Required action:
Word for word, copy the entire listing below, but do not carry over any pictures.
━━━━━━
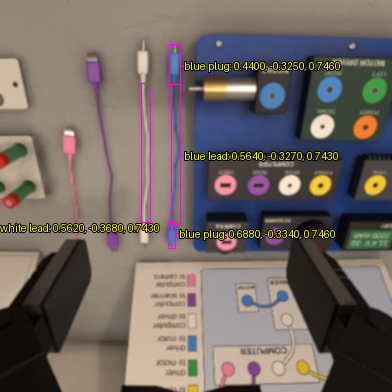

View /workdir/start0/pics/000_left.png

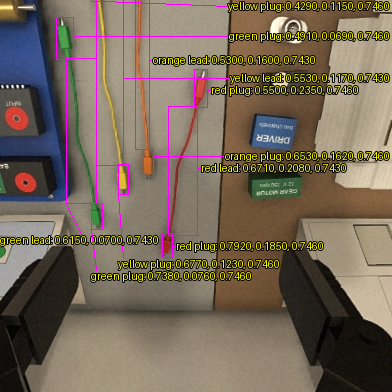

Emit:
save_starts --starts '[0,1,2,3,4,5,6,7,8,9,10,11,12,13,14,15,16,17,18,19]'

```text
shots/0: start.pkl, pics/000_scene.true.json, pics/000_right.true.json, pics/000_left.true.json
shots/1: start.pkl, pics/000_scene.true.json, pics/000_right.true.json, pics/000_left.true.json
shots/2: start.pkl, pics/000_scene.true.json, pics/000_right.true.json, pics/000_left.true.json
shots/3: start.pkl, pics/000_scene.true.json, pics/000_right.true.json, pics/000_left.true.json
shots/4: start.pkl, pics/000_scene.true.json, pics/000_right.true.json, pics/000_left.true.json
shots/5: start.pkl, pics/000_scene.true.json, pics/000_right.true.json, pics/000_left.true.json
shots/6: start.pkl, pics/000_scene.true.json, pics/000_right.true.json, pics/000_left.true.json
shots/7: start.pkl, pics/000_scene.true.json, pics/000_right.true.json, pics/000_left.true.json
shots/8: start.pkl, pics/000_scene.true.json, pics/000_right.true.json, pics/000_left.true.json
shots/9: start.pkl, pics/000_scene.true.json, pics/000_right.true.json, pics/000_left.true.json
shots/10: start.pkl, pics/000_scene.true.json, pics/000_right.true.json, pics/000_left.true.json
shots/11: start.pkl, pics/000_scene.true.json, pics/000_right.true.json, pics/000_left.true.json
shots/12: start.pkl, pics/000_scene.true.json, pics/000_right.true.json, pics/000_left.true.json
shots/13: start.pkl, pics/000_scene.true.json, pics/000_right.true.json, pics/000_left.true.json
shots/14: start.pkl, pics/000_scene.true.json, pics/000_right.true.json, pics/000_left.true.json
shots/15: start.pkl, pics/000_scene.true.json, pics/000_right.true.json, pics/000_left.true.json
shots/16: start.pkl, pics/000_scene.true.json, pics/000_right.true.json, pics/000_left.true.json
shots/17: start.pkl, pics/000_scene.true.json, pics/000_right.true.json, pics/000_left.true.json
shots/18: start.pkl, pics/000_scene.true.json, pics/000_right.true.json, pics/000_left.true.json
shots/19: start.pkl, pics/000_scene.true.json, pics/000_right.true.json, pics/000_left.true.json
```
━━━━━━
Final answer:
View /workdir/start0/pics/000_left.png


Emit:
save_starts --starts '[0,1,2,3,4,5,6,7,8,9,10,11,12,13,14,15,16,17,18,19]'

```text
shots/0: start.pkl, pics/000_scene.true.json, pics/000_right.true.json, pics/000_left.true.json
shots/1: start.pkl, pics/000_scene.true.json, pics/000_right.true.json, pics/000_left.true.json
shots/2: start.pkl, pics/000_scene.true.json, pics/000_right.true.json, pics/000_left.true.json
shots/3: start.pkl, pics/000_scene.true.json, pics/000_right.true.json, pics/000_left.true.json
shots/4: start.pkl, pics/000_scene.true.json, pics/000_right.true.json, pics/000_left.true.json
shots/5: start.pkl, pics/000_scene.true.json, pics/000_right.true.json, pics/000_left.true.json
shots/6: start.pkl, pics/000_scene.true.json, pics/000_right.true.json, pics/000_left.true.json
shots/7: start.pkl, pics/000_scene.true.json, pics/000_right.true.json, pics/000_left.true.json
shots/8: start.pkl, pics/000_scene.true.json, pics/000_right.true.json, pics/000_left.true.json
shots/9: start.pkl, pics/000_scene.true.json, pics/000_right.true.json, pics/000_left.true.json
shots/10: start.pkl, pics/000_scene.true.json, pics/000_right.true.json, pics/000_left.true.json
shots/11: start.pkl, pics/000_scene.true.json, pics/000_right.true.json, pics/000_left.true.json
shots/12: start.pkl, pics/000_scene.true.json, pics/000_right.true.json, pics/000_left.true.json
shots/13: start.pkl, pics/000_scene.true.json, pics/000_right.true.json, pics/000_left.true.json
shots/14: start.pkl, pics/000_scene.true.json, pics/000_right.true.json, pics/000_left.true.json
shots/15: start.pkl, pics/000_scene.true.json, pics/000_right.true.json, pics/000_left.true.json
shots/16: start.pkl, pics/000_scene.true.json, pics/000_right.true.json, pics/000_left.true.json
shots/17: start.pkl, pics/000_scene.true.json, pics/000_right.true.json, pics/000_left.true.json
shots/18: start.pkl, pics/000_scene.true.json, pics/000_right.true.json, pics/000_left.true.json
shots/19: start.pkl, pics/000_scene.true.json, pics/000_right.true.json, pics/000_left.true.json
```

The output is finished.